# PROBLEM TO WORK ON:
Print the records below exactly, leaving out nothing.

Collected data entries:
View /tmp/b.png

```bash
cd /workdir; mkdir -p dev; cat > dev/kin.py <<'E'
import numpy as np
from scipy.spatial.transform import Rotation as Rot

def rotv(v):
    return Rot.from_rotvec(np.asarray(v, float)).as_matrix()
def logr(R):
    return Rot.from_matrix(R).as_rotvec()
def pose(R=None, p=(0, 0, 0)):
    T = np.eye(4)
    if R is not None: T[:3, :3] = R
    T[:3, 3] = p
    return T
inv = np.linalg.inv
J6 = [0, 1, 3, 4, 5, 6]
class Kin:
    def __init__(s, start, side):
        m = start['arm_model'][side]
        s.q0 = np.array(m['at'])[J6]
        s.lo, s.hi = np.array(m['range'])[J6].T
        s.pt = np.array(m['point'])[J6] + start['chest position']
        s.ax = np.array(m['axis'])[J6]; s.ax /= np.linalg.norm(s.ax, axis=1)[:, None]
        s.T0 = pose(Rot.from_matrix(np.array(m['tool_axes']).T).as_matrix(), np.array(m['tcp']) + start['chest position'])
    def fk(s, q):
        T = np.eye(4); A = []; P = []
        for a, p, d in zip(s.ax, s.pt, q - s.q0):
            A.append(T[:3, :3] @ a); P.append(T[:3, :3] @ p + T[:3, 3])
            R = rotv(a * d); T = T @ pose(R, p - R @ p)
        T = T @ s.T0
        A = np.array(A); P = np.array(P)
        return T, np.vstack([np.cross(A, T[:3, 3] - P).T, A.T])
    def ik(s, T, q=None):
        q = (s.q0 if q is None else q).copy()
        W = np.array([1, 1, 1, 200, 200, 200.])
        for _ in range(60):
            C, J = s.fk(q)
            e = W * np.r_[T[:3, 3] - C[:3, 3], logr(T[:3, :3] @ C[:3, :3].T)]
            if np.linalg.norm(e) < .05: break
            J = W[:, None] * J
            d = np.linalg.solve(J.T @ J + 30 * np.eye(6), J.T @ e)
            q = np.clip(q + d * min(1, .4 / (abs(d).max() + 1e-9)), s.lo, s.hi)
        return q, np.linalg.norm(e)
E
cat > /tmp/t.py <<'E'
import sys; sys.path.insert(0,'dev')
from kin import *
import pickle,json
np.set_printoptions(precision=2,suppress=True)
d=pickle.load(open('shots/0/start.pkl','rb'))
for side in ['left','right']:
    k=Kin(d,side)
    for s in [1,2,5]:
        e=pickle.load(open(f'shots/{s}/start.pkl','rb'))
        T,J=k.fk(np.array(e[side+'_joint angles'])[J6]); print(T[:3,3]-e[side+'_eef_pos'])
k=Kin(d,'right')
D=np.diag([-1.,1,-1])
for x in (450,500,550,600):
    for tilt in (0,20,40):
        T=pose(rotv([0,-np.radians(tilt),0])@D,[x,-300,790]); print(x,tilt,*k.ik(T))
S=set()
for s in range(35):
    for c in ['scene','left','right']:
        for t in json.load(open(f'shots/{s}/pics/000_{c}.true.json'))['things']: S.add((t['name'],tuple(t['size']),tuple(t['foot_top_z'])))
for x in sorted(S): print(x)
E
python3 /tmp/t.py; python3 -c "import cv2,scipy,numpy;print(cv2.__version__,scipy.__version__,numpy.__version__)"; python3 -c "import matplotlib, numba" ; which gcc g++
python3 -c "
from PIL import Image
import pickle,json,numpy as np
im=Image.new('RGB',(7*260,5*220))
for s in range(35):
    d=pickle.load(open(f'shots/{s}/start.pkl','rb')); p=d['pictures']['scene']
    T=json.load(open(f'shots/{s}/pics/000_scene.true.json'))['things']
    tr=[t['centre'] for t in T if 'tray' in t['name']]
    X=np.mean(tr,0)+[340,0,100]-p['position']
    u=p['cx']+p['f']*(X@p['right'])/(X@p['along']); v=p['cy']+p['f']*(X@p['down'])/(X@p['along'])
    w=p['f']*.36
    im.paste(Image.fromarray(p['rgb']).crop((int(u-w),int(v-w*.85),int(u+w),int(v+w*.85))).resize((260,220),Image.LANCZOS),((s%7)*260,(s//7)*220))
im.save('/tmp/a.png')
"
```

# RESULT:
View /tmp/b.png

```bash
cd /workdir; mkdir -p dev; cat > dev/kin.py <<'E'
import numpy as np
from scipy.spatial.transform import Rotation as Rot

def rotv(v):
    return Rot.from_rotvec(np.asarray(v, float)).as_matrix()
def logr(R):
    return Rot.from_matrix(R).as_rotvec()
def pose(R=None, p=(0, 0, 0)):
    T = np.eye(4)
    if R is not None: T[:3, :3] = R
    T[:3, 3] = p
    return T
inv = np.linalg.inv
J6 = [0, 1, 3, 4, 5, 6]
class Kin:
    def __init__(s, start, side):
        m = start['arm_model'][side]
        s.q0 = np.array(m['at'])[J6]
        s.lo, s.hi = np.array(m['range'])[J6].T
        s.pt = np.array(m['point'])[J6] + start['chest position']
        s.ax = np.array(m['axis'])[J6]; s.ax /= np.linalg.norm(s.ax, axis=1)[:, None]
        s.T0 = pose(Rot.from_matrix(np.array(m['tool_axes']).T).as_matrix(), np.array(m['tcp']) + start['chest position'])
    def fk(s, q):
        T = np.eye(4); A = []; P = []
        for a, p, d in zip(s.ax, s.pt, q - s.q0):
            A.append(T[:3, :3] @ a); P.append(T[:3, :3] @ p + T[:3, 3])
            R = rotv(a * d); T = T @ pose(R, p - R @ p)
        T = T @ s.T0
        A = np.array(A); P = np.array(P)
        return T, np.vstack([np.cross(A, T[:3, 3] - P).T, A.T])
    def ik(s, T, q=None):
        q = (s.q0 if q is None else q).copy()
        W = np.array([1, 1, 1, 200, 200, 200.])
        for _ in range(60):
            C, J = s.fk(q)
            e = W * np.r_[T[:3, 3] - C[:3, 3], logr(T[:3, :3] @ C[:3, :3].T)]
            if np.linalg.norm(e) < .05: break
            J = W[:, None] * J
            d = np.linalg.solve(J.T @ J + 30 * np.eye(6), J.T @ e)
            q = np.clip(q + d * min(1, .4 / (abs(d).max() + 1e-9)), s.lo, s.hi)
        return q, np.linalg.norm(e)
E
cat > /tmp/t.py <<'E'
import sys; sys.path.insert(0,'dev')
from kin import *
import pickle,json
np.set_printoptions(precision=2,suppress=True)
d=pickle.load(open('shots/0/start.pkl','rb'))
for side in ['left','right']:
    k=Kin(d,side)
    for s in [1,2,5]:
        e=pickle.load(open(f'shots/{s}/start.pkl','rb'))
        T,J=k.fk(np.array(e[side+'_joint angles'])[J6]); print(T[:3,3]-e[side+'_eef_pos'])
k=Kin(d,'right')
D=np.diag([-1.,1,-1])
for x in (450,500,550,600):
    for tilt in (0,20,40):
        T=pose(rotv([0,-np.radians(tilt),0])@D,[x,-300,790]); print(x,tilt,*k.ik(T))
S=set()
for s in range(35):
    for c in ['scene','left','right']:
        for t in json.load(open(f'shots/{s}/pics/000_{c}.true.json'))['things']: S.add((t['name'],tuple(t['size']),tuple(t['foot_top_z'])))
for x in sorted(S): print(x)
E
python3 /tmp/t.py; python3 -c "import cv2,scipy,numpy;print(cv2.__version__,scipy.__version__,numpy.__version__)"; python3 -c "import matplotlib, numba" ; which gcc g++
python3 -c "
from PIL import Image
import pickle,json,numpy as np
im=Image.new('RGB',(7*260,5*220))
for s in range(35):
    d=pickle.load(open(f'shots/{s}/start.pkl','rb')); p=d['pictures']['scene']
    T=json.load(open(f'shots/{s}/pics/000_scene.true.json'))['things']
    tr=[t['centre'] for t in T if 'tray' in t['name']]
    X=np.mean(tr,0)+[340,0,100]-p['position']
    u=p['cx']+p['f']*(X@p['right'])/(X@p['along']); v=p['cy']+p['f']*(X@p['down'])/(X@p['along'])
    w=p['f']*.36
    im.paste(Image.fromarray(p['rgb']).crop((int(u-w),int(v-w*.85),int(u+w),int(v+w*.85))).resize((260,220),Image.LANCZOS),((s%7)*260,(s//7)*220))
im.save('/tmp/a.png')
"
```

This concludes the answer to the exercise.